Humans have a bit of irrationality that is based on their different POVs and experience. So the magic system is just that we have dynamic value systems. Shared culture through interconnected internet is making this less of a problem as the dynamic range is getting smaller or narrow enough to categorize
What a roundabout way to admit limitation both in knowledge and tools to investigate them. Except this one is more sinister because it almost closes the curtain on approaching this natural order (of brain circuitry) with both humility and curiosity.
>What a roundabout way to admit limitation both in knowledge and tools to investigate them.

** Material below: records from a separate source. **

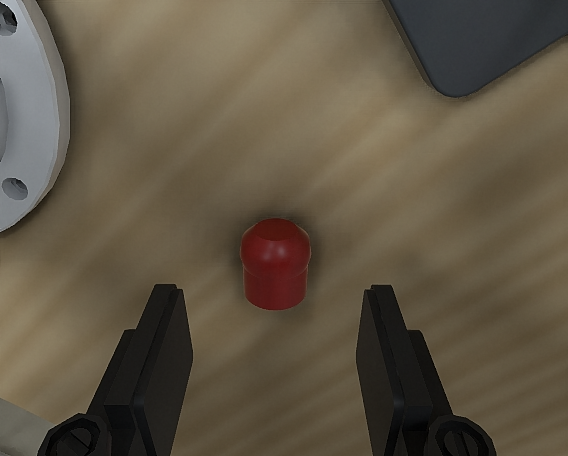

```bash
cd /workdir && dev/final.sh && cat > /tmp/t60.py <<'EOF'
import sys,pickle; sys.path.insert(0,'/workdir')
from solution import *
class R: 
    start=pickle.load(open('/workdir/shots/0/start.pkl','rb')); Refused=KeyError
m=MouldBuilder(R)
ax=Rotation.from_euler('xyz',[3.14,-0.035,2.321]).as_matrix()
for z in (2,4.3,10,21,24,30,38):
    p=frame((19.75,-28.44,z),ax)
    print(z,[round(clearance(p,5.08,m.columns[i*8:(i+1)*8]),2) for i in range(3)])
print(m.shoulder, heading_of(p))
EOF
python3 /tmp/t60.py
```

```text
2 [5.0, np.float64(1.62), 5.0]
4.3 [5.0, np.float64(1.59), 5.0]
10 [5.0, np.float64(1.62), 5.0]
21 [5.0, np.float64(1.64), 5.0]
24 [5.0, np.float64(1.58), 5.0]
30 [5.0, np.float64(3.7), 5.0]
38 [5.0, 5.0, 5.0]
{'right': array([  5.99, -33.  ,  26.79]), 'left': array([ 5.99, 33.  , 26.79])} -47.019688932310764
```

Why? I view humans (and all biological beings really) as machines, fantastic contraptions of unimaginable complexity that push the materials they are made of to the absoulute limits. Their brains are the pattern-matching subsystem responsible for Command, Control and Communcications. Maybe expressing limitations in terms of circuits is roundabout to you, but it's perfectly natural for me.
>it almost closes the curtain on approaching this natural order (of brain circuitry) with both humility and curiosity
Again, why? is it because "Circuits" somehow imply rigidity or fixity ? that's not true at all, plenty of circuits can change their structure while they're operating. And even fixed circuits can be so complex and of so many signal paths that they seem to have a mind of their own, especially in a dynamic changing enviroment.
I don't know about humility*, but the two grandfathers of neural networks, McCulloch and Pitts, were both very curious about the brain, and they used ideas from logic and cybernetics to study it. The Nobel-prize-winning Hodgkin–Huxley model is another framework that looks at the activity inside a neuron in circuit-theoritic terms such as capacitors and current sources.
* : That said, "All of your views and opinions are the product of a few billion capacitors wired together" seems to me like a pretty humble way to go through life.